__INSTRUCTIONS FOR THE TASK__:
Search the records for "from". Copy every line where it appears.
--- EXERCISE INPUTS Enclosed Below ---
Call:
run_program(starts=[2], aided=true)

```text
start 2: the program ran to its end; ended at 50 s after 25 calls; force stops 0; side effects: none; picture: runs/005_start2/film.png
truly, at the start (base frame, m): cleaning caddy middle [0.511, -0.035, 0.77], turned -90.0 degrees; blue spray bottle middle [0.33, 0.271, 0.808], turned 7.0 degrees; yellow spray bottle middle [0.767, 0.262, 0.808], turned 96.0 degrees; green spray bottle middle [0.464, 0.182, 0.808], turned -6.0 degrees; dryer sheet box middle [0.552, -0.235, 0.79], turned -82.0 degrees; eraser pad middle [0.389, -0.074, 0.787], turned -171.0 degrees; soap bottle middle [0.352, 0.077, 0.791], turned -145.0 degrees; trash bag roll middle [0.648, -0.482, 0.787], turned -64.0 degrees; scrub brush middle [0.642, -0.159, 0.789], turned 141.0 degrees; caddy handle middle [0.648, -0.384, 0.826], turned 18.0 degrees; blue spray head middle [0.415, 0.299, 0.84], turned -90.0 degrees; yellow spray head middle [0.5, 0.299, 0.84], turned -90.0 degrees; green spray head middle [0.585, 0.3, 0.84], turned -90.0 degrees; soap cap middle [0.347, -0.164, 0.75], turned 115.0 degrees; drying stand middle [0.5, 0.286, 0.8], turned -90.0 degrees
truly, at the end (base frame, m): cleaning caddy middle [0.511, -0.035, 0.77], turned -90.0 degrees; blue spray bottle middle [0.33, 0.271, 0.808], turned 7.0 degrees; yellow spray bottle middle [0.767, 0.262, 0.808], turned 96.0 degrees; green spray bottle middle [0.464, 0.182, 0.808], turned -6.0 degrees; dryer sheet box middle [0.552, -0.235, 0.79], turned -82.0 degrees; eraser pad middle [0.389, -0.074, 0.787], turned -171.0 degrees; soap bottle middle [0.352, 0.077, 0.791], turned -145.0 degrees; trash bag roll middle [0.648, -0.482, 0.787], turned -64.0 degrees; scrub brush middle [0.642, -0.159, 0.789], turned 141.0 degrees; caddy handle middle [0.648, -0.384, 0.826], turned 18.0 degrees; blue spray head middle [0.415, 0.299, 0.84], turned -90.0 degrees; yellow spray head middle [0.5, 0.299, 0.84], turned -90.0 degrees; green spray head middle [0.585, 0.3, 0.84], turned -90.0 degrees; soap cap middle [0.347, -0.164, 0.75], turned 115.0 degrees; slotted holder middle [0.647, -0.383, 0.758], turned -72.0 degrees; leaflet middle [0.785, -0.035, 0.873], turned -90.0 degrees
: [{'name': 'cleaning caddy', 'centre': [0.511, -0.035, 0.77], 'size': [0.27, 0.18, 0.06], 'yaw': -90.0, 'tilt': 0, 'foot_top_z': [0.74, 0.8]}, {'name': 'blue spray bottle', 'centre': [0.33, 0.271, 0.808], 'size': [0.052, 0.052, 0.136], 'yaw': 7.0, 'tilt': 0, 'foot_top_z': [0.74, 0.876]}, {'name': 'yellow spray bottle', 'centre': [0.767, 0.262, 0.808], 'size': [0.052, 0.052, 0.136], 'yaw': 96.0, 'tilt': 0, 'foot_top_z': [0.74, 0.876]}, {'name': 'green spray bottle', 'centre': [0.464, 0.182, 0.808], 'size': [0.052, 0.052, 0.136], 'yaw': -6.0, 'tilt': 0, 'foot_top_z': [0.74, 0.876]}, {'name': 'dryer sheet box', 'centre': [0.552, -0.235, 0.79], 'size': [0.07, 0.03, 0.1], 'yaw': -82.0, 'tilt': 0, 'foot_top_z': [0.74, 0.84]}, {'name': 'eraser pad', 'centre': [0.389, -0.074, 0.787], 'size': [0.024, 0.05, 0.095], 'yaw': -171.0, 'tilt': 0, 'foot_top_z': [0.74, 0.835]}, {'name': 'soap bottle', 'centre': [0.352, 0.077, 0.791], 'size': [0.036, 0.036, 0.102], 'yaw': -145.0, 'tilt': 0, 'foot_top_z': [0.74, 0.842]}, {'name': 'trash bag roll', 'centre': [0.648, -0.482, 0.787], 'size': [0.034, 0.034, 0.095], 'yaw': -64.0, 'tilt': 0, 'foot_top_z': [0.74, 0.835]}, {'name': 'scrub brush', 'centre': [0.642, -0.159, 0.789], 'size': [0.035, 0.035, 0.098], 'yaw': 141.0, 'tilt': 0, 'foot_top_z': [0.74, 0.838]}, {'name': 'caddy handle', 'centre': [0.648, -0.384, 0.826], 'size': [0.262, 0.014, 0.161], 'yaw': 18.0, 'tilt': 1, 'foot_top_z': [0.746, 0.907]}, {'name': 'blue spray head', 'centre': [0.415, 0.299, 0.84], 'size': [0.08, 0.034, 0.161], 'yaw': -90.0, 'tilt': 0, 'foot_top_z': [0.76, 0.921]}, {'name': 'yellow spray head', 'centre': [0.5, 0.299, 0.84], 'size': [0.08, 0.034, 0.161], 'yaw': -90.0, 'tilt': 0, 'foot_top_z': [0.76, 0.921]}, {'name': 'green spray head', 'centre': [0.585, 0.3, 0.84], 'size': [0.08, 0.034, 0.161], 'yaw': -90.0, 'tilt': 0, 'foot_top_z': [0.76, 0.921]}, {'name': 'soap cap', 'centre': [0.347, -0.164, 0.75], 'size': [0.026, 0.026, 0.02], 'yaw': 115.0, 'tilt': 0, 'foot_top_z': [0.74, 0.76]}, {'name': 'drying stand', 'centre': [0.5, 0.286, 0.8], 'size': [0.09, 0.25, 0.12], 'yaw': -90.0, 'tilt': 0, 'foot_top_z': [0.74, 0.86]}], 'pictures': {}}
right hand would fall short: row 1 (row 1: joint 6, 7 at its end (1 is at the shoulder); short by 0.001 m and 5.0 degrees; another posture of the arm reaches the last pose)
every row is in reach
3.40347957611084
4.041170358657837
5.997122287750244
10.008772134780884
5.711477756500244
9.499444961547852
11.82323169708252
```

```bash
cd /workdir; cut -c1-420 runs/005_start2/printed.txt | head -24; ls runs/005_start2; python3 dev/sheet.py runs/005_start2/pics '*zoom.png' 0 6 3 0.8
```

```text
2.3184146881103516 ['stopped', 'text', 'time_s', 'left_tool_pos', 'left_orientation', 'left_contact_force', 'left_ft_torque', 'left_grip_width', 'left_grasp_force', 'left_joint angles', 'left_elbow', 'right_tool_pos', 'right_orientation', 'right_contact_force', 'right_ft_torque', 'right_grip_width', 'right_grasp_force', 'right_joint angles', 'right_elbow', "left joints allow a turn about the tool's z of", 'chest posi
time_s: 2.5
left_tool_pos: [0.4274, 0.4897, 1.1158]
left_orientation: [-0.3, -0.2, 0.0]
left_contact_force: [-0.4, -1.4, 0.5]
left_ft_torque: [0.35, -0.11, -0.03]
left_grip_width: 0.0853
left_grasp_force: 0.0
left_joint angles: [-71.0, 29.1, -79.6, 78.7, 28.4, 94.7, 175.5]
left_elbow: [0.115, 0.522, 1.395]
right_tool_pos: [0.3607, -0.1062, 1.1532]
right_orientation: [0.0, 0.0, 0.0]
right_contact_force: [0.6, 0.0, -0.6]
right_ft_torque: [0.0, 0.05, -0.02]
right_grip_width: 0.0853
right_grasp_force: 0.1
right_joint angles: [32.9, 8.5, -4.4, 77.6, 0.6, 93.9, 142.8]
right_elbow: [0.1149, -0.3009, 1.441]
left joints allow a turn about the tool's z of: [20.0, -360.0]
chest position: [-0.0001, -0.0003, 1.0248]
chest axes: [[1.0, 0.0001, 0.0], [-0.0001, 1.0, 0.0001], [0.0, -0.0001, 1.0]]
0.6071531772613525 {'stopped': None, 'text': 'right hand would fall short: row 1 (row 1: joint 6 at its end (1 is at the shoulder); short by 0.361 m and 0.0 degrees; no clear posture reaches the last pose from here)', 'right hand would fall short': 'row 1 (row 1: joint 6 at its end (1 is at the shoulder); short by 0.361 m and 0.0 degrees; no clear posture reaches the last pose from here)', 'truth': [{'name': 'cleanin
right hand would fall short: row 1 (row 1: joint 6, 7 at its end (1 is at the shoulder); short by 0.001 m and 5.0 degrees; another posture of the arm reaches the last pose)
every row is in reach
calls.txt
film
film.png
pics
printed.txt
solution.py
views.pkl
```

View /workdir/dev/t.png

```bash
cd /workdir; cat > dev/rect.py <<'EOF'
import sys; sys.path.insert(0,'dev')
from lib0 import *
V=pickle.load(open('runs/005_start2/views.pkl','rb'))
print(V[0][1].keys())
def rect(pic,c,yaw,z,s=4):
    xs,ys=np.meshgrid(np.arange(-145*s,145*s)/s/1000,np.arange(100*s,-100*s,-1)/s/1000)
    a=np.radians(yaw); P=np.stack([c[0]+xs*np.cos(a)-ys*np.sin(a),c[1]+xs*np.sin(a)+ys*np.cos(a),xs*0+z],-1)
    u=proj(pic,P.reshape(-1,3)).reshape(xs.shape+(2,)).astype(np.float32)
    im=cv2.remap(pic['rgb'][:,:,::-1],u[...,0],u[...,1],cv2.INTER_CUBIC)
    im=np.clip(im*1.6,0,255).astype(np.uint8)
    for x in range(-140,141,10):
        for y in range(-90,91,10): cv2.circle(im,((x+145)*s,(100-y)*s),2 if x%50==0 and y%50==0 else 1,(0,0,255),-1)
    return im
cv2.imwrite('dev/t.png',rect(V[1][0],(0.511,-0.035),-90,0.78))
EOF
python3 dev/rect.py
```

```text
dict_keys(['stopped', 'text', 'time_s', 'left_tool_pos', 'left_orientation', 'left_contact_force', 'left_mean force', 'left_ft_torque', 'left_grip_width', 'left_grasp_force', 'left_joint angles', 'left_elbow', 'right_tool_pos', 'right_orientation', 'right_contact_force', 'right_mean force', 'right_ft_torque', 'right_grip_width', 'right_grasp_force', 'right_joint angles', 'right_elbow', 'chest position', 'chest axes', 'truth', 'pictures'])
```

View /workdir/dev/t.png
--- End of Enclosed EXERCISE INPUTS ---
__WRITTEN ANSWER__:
0.6071531772613525 {'stopped': None, 'text': 'right hand would fall short: row 1 (row 1: joint 6 at its end (1 is at the shoulder); short by 0.361 m and 0.0 degrees; no clear posture reaches the last pose from here)', 'right hand would fall short': 'row 1 (row 1: joint 6 at its end (1 is at the shoulder); short by 0.361 m and 0.0 degrees; no clear posture reaches the last pose from here)', 'truth': [{'name': 'cleanin
from lib0 import *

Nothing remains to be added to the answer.